January 26, 2011 |  6:30 am

Fountain-gardener-H
Community Gardens Dispatch No. 16: Fountain Community Gardens, Los Angeles

Only a few years ago, the tale of the 20,000-square-foot lot at the corner of Fountain Avenue and St. Andrews Place -- a stone's throw from the 101 Freeway in Hollywood -- was just plain sad.

Since the 1970s, it had been used as a city-owned parking lot for trailers offering temporary housing for the homeless and families in transition, mainly poor single mothers. That program ended in the '80s, but the trailers were left behind, and local gangs and meth cooks moved in, gardeners here say. After a fire that began on the lot burned down a neighboring house, the community demanded that the city take action. A higher fence was built, and the site was slated for a community center.

The recession shelved that project but in 2009 led to another solution: the Fountain Community Gardens, Hollywood's newest and largest collection of community plots.

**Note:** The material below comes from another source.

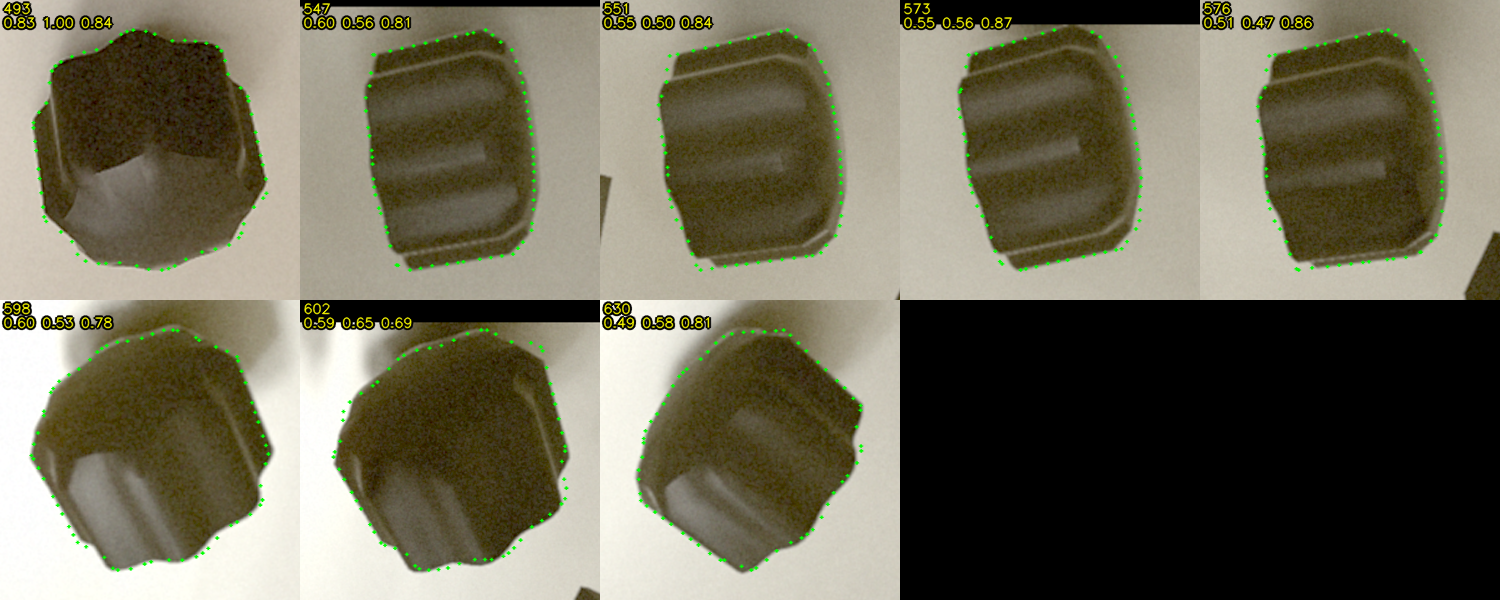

Fountain-Alex-V Artist Alex Alferov, pictured at right, the site's first garden master, grew up in the neighborhood and was an altar boy at the landmark Russian Orthodox church down the street. He has seen the area's population shift from Eastern European and Italian to largely Central American, Mexican, Thai and Armenian, and the community garden, he says, has helped to bring back an invigorating, multicultural energy.

The vibe starts at the distinctive front gate, metal cut in in the Mexican folk-art style of papel picado. The work was done by east L.A. artist Michael Amescua, whose art also adorns Solano Canyon Community Garden.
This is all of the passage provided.